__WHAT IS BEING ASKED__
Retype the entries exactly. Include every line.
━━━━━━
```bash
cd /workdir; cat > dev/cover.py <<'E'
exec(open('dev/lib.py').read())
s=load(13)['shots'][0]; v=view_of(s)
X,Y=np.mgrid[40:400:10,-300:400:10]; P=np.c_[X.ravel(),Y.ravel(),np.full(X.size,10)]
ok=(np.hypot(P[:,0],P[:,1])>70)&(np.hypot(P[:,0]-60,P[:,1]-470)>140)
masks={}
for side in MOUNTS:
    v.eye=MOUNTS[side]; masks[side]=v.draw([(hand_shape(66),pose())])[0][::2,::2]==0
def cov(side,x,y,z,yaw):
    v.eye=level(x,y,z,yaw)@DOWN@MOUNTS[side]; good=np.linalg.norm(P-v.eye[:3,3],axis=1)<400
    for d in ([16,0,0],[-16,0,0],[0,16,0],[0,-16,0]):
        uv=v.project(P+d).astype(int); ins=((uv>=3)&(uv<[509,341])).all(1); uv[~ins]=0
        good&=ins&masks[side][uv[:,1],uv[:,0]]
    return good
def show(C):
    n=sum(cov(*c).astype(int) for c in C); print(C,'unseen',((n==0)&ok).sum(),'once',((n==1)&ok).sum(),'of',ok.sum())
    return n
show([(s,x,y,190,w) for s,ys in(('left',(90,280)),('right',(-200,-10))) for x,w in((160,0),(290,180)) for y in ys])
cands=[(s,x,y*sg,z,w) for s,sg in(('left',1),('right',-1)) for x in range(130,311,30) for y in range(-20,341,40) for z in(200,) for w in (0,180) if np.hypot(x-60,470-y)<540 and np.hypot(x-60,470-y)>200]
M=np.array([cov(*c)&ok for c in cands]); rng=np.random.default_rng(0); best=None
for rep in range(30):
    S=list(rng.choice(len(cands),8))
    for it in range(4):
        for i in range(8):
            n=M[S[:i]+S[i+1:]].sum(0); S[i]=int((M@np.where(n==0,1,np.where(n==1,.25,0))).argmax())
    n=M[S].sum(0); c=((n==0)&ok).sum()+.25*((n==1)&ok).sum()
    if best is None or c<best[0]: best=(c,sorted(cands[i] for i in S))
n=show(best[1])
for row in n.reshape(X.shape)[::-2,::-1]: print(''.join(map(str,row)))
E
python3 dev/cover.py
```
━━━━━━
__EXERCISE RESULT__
```bash
cd /workdir; cat > dev/cover.py <<'E'
exec(open('dev/lib.py').read())
s=load(13)['shots'][0]; v=view_of(s)
X,Y=np.mgrid[40:400:10,-300:400:10]; P=np.c_[X.ravel(),Y.ravel(),np.full(X.size,10)]
ok=(np.hypot(P[:,0],P[:,1])>70)&(np.hypot(P[:,0]-60,P[:,1]-470)>140)
masks={}
for side in MOUNTS:
    v.eye=MOUNTS[side]; masks[side]=v.draw([(hand_shape(66),pose())])[0][::2,::2]==0
def cov(side,x,y,z,yaw):
    v.eye=level(x,y,z,yaw)@DOWN@MOUNTS[side]; good=np.linalg.norm(P-v.eye[:3,3],axis=1)<400
    for d in ([16,0,0],[-16,0,0],[0,16,0],[0,-16,0]):
        uv=v.project(P+d).astype(int); ins=((uv>=3)&(uv<[509,341])).all(1); uv[~ins]=0
        good&=ins&masks[side][uv[:,1],uv[:,0]]
    return good
def show(C):
    n=sum(cov(*c).astype(int) for c in C); print(C,'unseen',((n==0)&ok).sum(),'once',((n==1)&ok).sum(),'of',ok.sum())
    return n
show([(s,x,y,190,w) for s,ys in(('left',(90,280)),('right',(-200,-10))) for x,w in((160,0),(290,180)) for y in ys])
cands=[(s,x,y*sg,z,w) for s,sg in(('left',1),('right',-1)) for x in range(130,311,30) for y in range(-20,341,40) for z in(200,) for w in (0,180) if np.hypot(x-60,470-y)<540 and np.hypot(x-60,470-y)>200]
M=np.array([cov(*c)&ok for c in cands]); rng=np.random.default_rng(0); best=None
for rep in range(30):
    S=list(rng.choice(len(cands),8))
    for it in range(4):
        for i in range(8):
            n=M[S[:i]+S[i+1:]].sum(0); S[i]=int((M@np.where(n==0,1,np.where(n==1,.25,0))).argmax())
    n=M[S].sum(0); c=((n==0)&ok).sum()+.25*((n==1)&ok).sum()
    if best is None or c<best[0]: best=(c,sorted(cands[i] for i in S))
n=show(best[1])
for row in n.reshape(X.shape)[::-2,::-1]: print(''.join(map(str,row)))
E
python3 dev/cover.py
```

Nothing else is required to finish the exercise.